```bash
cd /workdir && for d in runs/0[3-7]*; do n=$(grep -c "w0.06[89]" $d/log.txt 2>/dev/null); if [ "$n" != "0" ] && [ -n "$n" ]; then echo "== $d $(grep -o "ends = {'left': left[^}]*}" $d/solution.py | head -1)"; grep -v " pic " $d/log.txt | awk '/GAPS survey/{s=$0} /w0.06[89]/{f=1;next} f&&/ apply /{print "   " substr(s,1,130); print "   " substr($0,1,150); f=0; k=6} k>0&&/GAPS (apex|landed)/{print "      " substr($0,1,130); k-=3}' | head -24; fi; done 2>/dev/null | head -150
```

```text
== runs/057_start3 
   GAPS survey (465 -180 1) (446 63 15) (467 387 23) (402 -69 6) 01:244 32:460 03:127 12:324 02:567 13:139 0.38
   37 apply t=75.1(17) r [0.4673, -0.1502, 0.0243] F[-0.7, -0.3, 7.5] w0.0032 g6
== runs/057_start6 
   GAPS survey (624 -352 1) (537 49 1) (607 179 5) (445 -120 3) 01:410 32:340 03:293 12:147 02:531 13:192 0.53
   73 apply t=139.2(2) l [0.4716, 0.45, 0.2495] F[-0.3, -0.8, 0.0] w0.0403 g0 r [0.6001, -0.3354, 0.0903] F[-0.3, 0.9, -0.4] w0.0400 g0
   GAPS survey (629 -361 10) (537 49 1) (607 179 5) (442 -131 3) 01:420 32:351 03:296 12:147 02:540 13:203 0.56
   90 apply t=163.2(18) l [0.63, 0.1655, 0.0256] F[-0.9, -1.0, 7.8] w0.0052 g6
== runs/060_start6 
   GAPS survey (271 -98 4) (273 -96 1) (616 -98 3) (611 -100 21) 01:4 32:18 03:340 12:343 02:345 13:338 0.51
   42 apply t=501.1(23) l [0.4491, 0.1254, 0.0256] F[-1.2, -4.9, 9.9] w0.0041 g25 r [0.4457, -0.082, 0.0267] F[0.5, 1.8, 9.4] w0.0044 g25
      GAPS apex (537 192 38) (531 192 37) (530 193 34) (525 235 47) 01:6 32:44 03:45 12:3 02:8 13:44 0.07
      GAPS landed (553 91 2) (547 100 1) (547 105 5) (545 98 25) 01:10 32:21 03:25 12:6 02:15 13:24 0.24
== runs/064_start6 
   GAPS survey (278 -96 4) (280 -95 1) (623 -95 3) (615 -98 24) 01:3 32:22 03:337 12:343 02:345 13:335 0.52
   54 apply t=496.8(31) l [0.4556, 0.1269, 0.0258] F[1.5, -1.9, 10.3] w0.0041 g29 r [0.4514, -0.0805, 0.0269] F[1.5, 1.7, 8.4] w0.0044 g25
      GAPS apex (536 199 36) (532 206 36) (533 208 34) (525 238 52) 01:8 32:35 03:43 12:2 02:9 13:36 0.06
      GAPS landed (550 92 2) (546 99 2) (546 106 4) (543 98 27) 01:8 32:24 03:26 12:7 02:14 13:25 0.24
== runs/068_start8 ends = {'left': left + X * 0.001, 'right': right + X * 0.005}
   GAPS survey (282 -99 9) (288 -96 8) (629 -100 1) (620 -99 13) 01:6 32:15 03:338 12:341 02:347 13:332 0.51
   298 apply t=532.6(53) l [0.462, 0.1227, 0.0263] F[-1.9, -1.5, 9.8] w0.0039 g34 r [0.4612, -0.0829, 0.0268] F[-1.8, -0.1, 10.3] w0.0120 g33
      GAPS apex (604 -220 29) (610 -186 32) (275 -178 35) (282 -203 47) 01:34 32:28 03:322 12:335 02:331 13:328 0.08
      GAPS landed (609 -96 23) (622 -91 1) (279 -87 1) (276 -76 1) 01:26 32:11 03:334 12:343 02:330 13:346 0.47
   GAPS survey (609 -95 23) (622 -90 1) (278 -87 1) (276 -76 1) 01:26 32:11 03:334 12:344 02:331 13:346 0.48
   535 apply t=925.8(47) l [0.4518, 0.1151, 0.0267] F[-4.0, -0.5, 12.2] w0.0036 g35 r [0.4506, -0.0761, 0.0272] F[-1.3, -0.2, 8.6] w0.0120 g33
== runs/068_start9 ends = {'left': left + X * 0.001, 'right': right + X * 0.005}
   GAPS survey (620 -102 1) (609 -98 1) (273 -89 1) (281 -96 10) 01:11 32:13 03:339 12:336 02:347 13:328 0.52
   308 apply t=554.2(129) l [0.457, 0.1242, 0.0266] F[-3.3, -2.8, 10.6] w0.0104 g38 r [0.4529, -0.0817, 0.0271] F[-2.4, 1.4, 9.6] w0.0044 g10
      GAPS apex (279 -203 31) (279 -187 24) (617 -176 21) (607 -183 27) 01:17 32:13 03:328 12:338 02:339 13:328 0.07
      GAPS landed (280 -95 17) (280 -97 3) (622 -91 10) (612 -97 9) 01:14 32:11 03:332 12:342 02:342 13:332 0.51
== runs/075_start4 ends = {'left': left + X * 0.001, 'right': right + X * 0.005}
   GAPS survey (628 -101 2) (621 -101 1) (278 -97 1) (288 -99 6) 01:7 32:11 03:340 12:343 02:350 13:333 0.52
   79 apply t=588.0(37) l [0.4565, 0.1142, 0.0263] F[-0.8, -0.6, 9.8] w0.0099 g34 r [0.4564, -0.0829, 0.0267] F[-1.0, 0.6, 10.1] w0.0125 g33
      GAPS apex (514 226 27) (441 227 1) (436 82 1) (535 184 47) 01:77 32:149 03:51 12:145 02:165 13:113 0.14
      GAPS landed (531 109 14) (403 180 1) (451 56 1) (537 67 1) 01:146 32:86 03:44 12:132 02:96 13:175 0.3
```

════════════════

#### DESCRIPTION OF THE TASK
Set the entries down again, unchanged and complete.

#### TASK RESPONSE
```bash
cd /workdir && for d in runs/0[3-7]*; do n=$(grep -c "w0.06[89]" $d/log.txt 2>/dev/null); if [ "$n" != "0" ] && [ -n "$n" ]; then echo "== $d $(grep -o "ends = {'left': left[^}]*}" $d/solution.py | head -1)"; grep -v " pic " $d/log.txt | awk '/GAPS survey/{s=$0} /w0.06[89]/{f=1;next} f&&/ apply /{print "   " substr(s,1,130); print "   " substr($0,1,150); f=0; k=6} k>0&&/GAPS (apex|landed)/{print "      " substr($0,1,130); k-=3}' | head -24; fi; done 2>/dev/null | head -150
```

```text
== runs/057_start3 
   GAPS survey (465 -180 1) (446 63 15) (467 387 23) (402 -69 6) 01:244 32:460 03:127 12:324 02:567 13:139 0.38
   37 apply t=75.1(17) r [0.4673, -0.1502, 0.0243] F[-0.7, -0.3, 7.5] w0.0032 g6
== runs/057_start6 
   GAPS survey (624 -352 1) (537 49 1) (607 179 5) (445 -120 3) 01:410 32:340 03:293 12:147 02:531 13:192 0.53
   73 apply t=139.2(2) l [0.4716, 0.45, 0.2495] F[-0.3, -0.8, 0.0] w0.0403 g0 r [0.6001, -0.3354, 0.0903] F[-0.3, 0.9, -0.4] w0.0400 g0
   GAPS survey (629 -361 10) (537 49 1) (607 179 5) (442 -131 3) 01:420 32:351 03:296 12:147 02:540 13:203 0.56
   90 apply t=163.2(18) l [0.63, 0.1655, 0.0256] F[-0.9, -1.0, 7.8] w0.0052 g6
== runs/060_start6 
   GAPS survey (271 -98 4) (273 -96 1) (616 -98 3) (611 -100 21) 01:4 32:18 03:340 12:343 02:345 13:338 0.51
   42 apply t=501.1(23) l [0.4491, 0.1254, 0.0256] F[-1.2, -4.9, 9.9] w0.0041 g25 r [0.4457, -0.082, 0.0267] F[0.5, 1.8, 9.4] w0.0044 g25
      GAPS apex (537 192 38) (531 192 37) (530 193 34) (525 235 47) 01:6 32:44 03:45 12:3 02:8 13:44 0.07
      GAPS landed (553 91 2) (547 100 1) (547 105 5) (545 98 25) 01:10 32:21 03:25 12:6 02:15 13:24 0.24
== runs/064_start6 
   GAPS survey (278 -96 4) (280 -95 1) (623 -95 3) (615 -98 24) 01:3 32:22 03:337 12:343 02:345 13:335 0.52
   54 apply t=496.8(31) l [0.4556, 0.1269, 0.0258] F[1.5, -1.9, 10.3] w0.0041 g29 r [0.4514, -0.0805, 0.0269] F[1.5, 1.7, 8.4] w0.0044 g25
      GAPS apex (536 199 36) (532 206 36) (533 208 34) (525 238 52) 01:8 32:35 03:43 12:2 02:9 13:36 0.06
      GAPS landed (550 92 2) (546 99 2) (546 106 4) (543 98 27) 01:8 32:24 03:26 12:7 02:14 13:25 0.24
== runs/068_start8 ends = {'left': left + X * 0.001, 'right': right + X * 0.005}
   GAPS survey (282 -99 9) (288 -96 8) (629 -100 1) (620 -99 13) 01:6 32:15 03:338 12:341 02:347 13:332 0.51
   298 apply t=532.6(53) l [0.462, 0.1227, 0.0263] F[-1.9, -1.5, 9.8] w0.0039 g34 r [0.4612, -0.0829, 0.0268] F[-1.8, -0.1, 10.3] w0.0120 g33
      GAPS apex (604 -220 29) (610 -186 32) (275 -178 35) (282 -203 47) 01:34 32:28 03:322 12:335 02:331 13:328 0.08
      GAPS landed (609 -96 23) (622 -91 1) (279 -87 1) (276 -76 1) 01:26 32:11 03:334 12:343 02:330 13:346 0.47
   GAPS survey (609 -95 23) (622 -90 1) (278 -87 1) (276 -76 1) 01:26 32:11 03:334 12:344 02:331 13:346 0.48
   535 apply t=925.8(47) l [0.4518, 0.1151, 0.0267] F[-4.0, -0.5, 12.2] w0.0036 g35 r [0.4506, -0.0761, 0.0272] F[-1.3, -0.2, 8.6] w0.0120 g33
== runs/068_start9 ends = {'left': left + X * 0.001, 'right': right + X * 0.005}
   GAPS survey (620 -102 1) (609 -98 1) (273 -89 1) (281 -96 10) 01:11 32:13 03:339 12:336 02:347 13:328 0.52
   308 apply t=554.2(129) l [0.457, 0.1242, 0.0266] F[-3.3, -2.8, 10.6] w0.0104 g38 r [0.4529, -0.0817, 0.0271] F[-2.4, 1.4, 9.6] w0.0044 g10
      GAPS apex (279 -203 31) (279 -187 24) (617 -176 21) (607 -183 27) 01:17 32:13 03:328 12:338 02:339 13:328 0.07
      GAPS landed (280 -95 17) (280 -97 3) (622 -91 10) (612 -97 9) 01:14 32:11 03:332 12:342 02:342 13:332 0.51
== runs/075_start4 ends = {'left': left + X * 0.001, 'right': right + X * 0.005}
   GAPS survey (628 -101 2) (621 -101 1) (278 -97 1) (288 -99 6) 01:7 32:11 03:340 12:343 02:350 13:333 0.52
   79 apply t=588.0(37) l [0.4565, 0.1142, 0.0263] F[-0.8, -0.6, 9.8] w0.0099 g34 r [0.4564, -0.0829, 0.0267] F[-1.0, 0.6, 10.1] w0.0125 g33
      GAPS apex (514 226 27) (441 227 1) (436 82 1) (535 184 47) 01:77 32:149 03:51 12:145 02:165 13:113 0.14
      GAPS landed (531 109 14) (403 180 1) (451 56 1) (537 67 1) 01:146 32:86 03:44 12:132 02:96 13:175 0.3
```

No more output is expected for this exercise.